Though the exact cause of ADHD is unclear, various factors have been shown to play a role in influencing the disorder, such as:

  • Digestive Issues: Dysbiosis, bowel toxemia from neurotoxins, bacterial or yeast overgrowth, intestinal permeability, lack of stomach acid, or lack of digestive enzymes.
  • Environmental Influences: Children whose mothers drank alcohol or smoked cigarettes during pregnancy, as well as children who have been exposed to toxic metals, may have an increased risk of developing ADHD.
  • Hormone Imbalances: Adrenal, blood sugar, and thyroid dysregulation can cause ADHD symptoms.
  • Inflammation/Immune Imbalances: Recent studies have suggested involvement of cytokine pathways in those with ADHD. Cytokines are key mediators of immune function, and can be either pro-inflammatory or anti-inflammatory. Therefore, ADHD may be linked with other systems in the body including the immune system, endocrine system, gastrointestinal system, and biochemical pathways. Effective treatment for ADHD should address one or more of these underlying biochemical components.
  • Genetic Factors: Attention disorders have a tendency to run in families; a child with family members who have ADHD are at a greater risk than the general population.
  • Neurological Factors and Structural Abnormalities of the Brain: Some evidence indicates that individuals with ADHD produce insufficient quantities of certain neurotransmitters. In addition, there appear to be fewer nerve cell connections in the brain, further impairing the ability of the neurotransmitters to function properly.
  • Nutritional Issues: Nutrient deficiencies of amino acids, omega 3 fatty acids, vitamins (B6 especially) and the minerals calcium, magnesium, selenium, and zinc have been found to contribute to symptoms of ADHD.

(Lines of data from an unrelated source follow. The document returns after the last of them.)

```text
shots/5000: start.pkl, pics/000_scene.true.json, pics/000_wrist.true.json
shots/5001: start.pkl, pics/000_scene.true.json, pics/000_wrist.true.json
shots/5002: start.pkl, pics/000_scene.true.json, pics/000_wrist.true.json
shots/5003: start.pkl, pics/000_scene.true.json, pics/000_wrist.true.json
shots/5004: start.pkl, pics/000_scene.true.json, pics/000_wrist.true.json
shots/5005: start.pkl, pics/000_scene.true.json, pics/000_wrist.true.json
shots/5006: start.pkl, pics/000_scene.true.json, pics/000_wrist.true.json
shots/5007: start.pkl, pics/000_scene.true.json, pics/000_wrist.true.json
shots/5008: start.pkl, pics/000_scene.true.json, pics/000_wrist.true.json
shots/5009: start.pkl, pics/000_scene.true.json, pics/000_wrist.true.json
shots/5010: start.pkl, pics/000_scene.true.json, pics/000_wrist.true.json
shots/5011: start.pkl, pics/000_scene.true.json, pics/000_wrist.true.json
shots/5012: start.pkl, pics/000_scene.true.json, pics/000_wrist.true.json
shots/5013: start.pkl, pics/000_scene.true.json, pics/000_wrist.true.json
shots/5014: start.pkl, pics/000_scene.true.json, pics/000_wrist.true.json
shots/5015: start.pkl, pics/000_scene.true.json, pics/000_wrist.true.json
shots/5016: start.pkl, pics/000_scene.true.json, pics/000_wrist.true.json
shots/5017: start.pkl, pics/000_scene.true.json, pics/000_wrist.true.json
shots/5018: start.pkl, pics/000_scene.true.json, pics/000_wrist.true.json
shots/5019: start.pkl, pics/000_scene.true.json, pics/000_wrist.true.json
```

THE ROLE OF NEUROTRANSMITTERS IN ATTENTION DEFICIT DISORDER

Neurotransmitters are chemicals that help transmit signals from one nerve cell to the next. Evidence shows that individuals with ADHD do not produce adequate levels of key neurotransmitters such as dopamine, norepinephrine and serotonin. These neurotransmitters are related to the reward system, motivation, attention, and focus.